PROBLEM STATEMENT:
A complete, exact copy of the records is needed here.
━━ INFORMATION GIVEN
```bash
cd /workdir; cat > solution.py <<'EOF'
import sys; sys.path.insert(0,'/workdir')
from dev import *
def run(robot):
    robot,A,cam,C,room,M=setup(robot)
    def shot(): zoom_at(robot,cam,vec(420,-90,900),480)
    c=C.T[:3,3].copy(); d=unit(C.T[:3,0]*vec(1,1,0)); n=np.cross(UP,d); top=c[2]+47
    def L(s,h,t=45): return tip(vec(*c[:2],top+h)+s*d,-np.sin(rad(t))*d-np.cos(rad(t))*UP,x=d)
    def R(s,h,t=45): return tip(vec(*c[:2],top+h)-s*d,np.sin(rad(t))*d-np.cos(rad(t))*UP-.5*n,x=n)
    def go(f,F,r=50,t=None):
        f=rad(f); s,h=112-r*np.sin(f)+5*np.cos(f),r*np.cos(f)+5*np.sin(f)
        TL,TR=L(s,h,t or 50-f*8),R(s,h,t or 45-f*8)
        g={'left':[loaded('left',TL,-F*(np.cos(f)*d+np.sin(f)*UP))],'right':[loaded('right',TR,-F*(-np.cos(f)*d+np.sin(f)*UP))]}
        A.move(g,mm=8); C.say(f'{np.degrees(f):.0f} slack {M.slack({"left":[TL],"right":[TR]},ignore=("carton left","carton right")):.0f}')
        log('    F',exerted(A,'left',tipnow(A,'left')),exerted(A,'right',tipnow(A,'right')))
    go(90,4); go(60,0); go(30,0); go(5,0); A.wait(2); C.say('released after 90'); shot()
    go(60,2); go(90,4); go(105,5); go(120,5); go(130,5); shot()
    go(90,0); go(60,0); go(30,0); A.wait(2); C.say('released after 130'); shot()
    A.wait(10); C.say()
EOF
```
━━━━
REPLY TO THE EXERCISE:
```bash
cd /workdir; cat > solution.py <<'EOF'
import sys; sys.path.insert(0,'/workdir')
from dev import *
def run(robot):
    robot,A,cam,C,room,M=setup(robot)
    def shot(): zoom_at(robot,cam,vec(420,-90,900),480)
    c=C.T[:3,3].copy(); d=unit(C.T[:3,0]*vec(1,1,0)); n=np.cross(UP,d); top=c[2]+47
    def L(s,h,t=45): return tip(vec(*c[:2],top+h)+s*d,-np.sin(rad(t))*d-np.cos(rad(t))*UP,x=d)
    def R(s,h,t=45): return tip(vec(*c[:2],top+h)-s*d,np.sin(rad(t))*d-np.cos(rad(t))*UP-.5*n,x=n)
    def go(f,F,r=50,t=None):
        f=rad(f); s,h=112-r*np.sin(f)+5*np.cos(f),r*np.cos(f)+5*np.sin(f)
        TL,TR=L(s,h,t or 50-f*8),R(s,h,t or 45-f*8)
        g={'left':[loaded('left',TL,-F*(np.cos(f)*d+np.sin(f)*UP))],'right':[loaded('right',TR,-F*(-np.cos(f)*d+np.sin(f)*UP))]}
        A.move(g,mm=8); C.say(f'{np.degrees(f):.0f} slack {M.slack({"left":[TL],"right":[TR]},ignore=("carton left","carton right")):.0f}')
        log('    F',exerted(A,'left',tipnow(A,'left')),exerted(A,'right',tipnow(A,'right')))
    go(90,4); go(60,0); go(30,0); go(5,0); A.wait(2); C.say('released after 90'); shot()
    go(60,2); go(90,4); go(105,5); go(120,5); go(130,5); shot()
    go(90,0); go(60,0); go(30,0); A.wait(2); C.say('released after 130'); shot()
    A.wait(10); C.say()
EOF
```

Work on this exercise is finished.